Gelsenkirchen/Hamburg. Lasogga trifft, wird an alter Wirkungsstätte zum Helden des Tages und muss gehen. Am Sonntag schaute er am Millerntor vorbei.
Ein kurzes Nicken am frühen Morgen danach muss an Emotion reichen. „Pierre, danke für dein Tor“, ruft ein noch immer enthusiastischer HSV-Fan Pierre-Michel Lasogga kurz vor dem Auslaufen am Volkspark zu. Doch der Held des Vortags, dessen Last-Minute-Treffer zum 1:1 auf Schalke den HSV wieder einmal am Leben erhalten hatte, bewegt den Kopf nur leicht zum Gruß und joggt gemütlich auf den Trainingsplatz.
Fast auf die Minute 17 Stunden zuvor wirkte dieser sonst immer so gemütliche Sturmbär wie verwandelt. Lasogga breitete die Arme aus, als ob er jeden einzelnen der rund 7000 mitgereisten Hamburger umarmen wollte, und sprintete. 20, 40, 60 Meter, einmal über den ganzen Platz.
„Das klingt zwar blöd – aber vor dem Anpfiff habe ich schon gedacht: Oh, in der zweiten Halbzeit spielen wir auf die Nordkurve. Das ist dann ein ganz schön weiter Weg, wenn man ein Tor schießt“, berichtete Lasogga einige Minuten später, als er sich von seinem Jubellauf erholt hatte. „Ich bin so bekloppt und will das dann auch mit den Leuten teilen.“
Das, was Pierre-Michel Lasogga mit den Leuten teilen wollte, war eine von diesen typischen „Ausgerechnet“-Geschichten. Ausgerechnet an alter Wirkungsstätte, ausgerechnet der in dieser Saison bis dahin torlose Angreifer. „Ich hatte kein einfaches Jahr und habe viel zurückgesteckt“, gab Lasogga einen seltenen Einblick in sein Seelenleben. „Jetzt bin ich überglücklich.“
Lasogga wird den HSV verlassen
Weil es in der Heimat ja am Schönsten ist, tat dem sensiblen Torjäger, der zuletzt am 22. April vor einem Jahr getroffen hatte, sein Treffer doppelt gut. „Ich bin zwölf Kilometer vom Stadion entfernt aufgewachsen, habe sieben Jahre für Schalke gespielt“, berichtete der Vielgefragte, der sich am Sonntagnachmittag St. Pauli gegen Fürth anschaute. „Man weiß ja vorher nie, ob man ein Tor schießt. Ein bisschen habe ich es mir aber gewünscht.“
Nur noch kurz den HSV retten – das hatte sich Lasogga bereits 2014 in seinem ersten Jahr an der Elbe vorgenommen – und Wort gehalten. Nach zwölf Saisontoren und dem Treffer in der Relegation gegen Fürth wurde dem Berliner Leihprofi der rote Teppich ausgerollt: 8,5 Millionen Ablöse, 3,4 Millionen Euro Gehalt – Geld spielte keine Rolle.

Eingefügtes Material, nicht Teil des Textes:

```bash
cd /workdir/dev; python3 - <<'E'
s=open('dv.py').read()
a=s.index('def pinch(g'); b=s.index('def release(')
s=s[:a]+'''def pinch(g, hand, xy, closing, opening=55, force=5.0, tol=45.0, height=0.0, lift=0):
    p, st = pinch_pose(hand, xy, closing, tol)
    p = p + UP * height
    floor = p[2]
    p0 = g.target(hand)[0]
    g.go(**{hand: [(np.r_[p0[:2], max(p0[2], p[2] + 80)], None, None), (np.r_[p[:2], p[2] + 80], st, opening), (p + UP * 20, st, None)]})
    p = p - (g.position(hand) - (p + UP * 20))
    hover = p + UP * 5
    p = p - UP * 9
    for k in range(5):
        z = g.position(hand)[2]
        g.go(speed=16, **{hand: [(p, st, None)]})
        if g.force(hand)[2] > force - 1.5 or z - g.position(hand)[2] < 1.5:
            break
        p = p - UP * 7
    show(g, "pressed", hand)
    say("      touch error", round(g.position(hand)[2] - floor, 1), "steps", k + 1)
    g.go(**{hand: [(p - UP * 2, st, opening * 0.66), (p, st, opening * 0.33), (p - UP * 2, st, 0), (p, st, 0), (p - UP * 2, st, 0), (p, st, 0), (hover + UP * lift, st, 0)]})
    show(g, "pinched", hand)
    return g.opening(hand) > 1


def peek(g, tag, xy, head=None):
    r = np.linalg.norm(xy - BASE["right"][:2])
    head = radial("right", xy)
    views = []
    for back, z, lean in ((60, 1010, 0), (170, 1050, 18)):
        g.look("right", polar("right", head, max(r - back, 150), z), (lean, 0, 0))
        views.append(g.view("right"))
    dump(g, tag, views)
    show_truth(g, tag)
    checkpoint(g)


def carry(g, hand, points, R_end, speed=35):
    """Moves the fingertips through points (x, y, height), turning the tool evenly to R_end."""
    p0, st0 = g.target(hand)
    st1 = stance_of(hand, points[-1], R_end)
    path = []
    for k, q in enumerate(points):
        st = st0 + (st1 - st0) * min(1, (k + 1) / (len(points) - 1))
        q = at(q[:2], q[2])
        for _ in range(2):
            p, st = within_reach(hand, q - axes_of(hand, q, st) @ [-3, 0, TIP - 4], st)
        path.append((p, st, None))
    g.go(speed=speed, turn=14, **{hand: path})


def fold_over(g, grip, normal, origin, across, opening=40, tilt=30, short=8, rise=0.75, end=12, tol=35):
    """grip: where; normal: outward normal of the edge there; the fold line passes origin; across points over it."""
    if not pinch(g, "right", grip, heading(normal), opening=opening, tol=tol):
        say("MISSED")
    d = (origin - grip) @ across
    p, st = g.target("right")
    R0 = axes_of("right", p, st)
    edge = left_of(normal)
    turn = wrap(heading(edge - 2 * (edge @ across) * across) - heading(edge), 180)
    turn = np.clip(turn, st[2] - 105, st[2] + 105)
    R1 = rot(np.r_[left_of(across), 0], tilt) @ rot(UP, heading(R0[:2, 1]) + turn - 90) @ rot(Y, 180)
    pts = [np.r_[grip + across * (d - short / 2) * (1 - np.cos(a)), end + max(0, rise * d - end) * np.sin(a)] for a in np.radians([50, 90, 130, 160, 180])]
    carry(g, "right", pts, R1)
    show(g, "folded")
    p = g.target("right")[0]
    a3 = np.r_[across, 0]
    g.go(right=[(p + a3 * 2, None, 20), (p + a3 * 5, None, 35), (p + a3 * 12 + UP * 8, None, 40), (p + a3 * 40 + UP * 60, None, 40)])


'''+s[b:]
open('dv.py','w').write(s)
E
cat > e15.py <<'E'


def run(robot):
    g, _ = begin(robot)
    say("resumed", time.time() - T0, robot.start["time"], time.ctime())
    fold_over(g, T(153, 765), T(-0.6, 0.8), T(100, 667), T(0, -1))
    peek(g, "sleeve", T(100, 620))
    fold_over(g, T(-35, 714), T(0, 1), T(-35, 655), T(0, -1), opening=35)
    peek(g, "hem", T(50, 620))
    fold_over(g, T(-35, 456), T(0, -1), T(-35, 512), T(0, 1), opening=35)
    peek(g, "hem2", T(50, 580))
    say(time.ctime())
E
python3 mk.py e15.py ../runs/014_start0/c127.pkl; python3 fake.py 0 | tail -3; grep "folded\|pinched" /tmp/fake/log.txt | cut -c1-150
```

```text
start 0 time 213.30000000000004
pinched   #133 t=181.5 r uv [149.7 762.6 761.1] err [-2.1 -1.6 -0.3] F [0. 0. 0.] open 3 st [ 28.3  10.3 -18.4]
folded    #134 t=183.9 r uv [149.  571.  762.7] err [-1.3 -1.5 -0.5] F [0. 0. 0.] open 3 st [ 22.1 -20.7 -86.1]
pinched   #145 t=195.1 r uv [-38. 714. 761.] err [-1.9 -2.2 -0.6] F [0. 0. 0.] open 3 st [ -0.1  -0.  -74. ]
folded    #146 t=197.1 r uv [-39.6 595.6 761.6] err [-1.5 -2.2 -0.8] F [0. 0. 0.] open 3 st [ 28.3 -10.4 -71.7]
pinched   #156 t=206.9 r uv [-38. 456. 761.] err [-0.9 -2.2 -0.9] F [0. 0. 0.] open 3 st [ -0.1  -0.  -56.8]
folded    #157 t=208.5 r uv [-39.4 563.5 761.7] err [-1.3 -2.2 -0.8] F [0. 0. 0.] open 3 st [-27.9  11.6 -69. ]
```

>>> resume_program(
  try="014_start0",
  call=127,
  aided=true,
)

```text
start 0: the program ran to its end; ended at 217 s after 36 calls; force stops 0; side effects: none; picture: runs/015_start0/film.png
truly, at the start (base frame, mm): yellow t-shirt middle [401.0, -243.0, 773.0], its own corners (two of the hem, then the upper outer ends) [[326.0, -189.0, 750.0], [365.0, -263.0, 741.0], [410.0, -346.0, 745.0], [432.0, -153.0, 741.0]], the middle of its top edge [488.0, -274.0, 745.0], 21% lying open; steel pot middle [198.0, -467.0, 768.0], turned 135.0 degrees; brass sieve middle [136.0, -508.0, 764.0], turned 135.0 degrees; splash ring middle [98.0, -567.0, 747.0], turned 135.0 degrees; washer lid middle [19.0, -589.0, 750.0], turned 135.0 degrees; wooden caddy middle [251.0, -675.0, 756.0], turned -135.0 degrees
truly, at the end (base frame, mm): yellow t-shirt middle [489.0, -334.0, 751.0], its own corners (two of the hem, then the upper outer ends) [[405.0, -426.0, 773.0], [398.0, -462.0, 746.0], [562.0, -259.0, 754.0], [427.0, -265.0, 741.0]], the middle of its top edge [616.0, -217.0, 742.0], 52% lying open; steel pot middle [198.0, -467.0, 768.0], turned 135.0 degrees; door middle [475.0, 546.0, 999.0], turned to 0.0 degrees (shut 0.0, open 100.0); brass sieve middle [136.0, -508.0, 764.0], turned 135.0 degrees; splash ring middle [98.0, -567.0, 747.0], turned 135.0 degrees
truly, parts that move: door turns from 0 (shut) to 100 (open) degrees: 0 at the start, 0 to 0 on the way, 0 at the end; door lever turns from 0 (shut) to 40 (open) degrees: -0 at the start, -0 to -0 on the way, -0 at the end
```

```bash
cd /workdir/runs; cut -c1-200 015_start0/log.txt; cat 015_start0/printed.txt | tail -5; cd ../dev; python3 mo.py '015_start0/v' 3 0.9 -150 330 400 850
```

Kommentar: HSV muss sich von Lasogga trennen
Drei Jahre später ist alles anders. Trotz seines Überlebens-Treffers auf Schalke gilt der Garant für die Immer-wieder-Rettung als Protagonist des Niedergangs. Fußball ist ein Geschäft, für Sentimentalitäten bleibt da kein Raum. Und trotzdem sagt Lasogga: „Ich freue mich jeden Tag, Fußballer sein zu können.“ Doch bevor „Lasso“, wie er beim HSV gerufen wird, im Sommer tatsächlich gehen muss, hat er noch ein Ziel: nur noch kurz den HSV retten.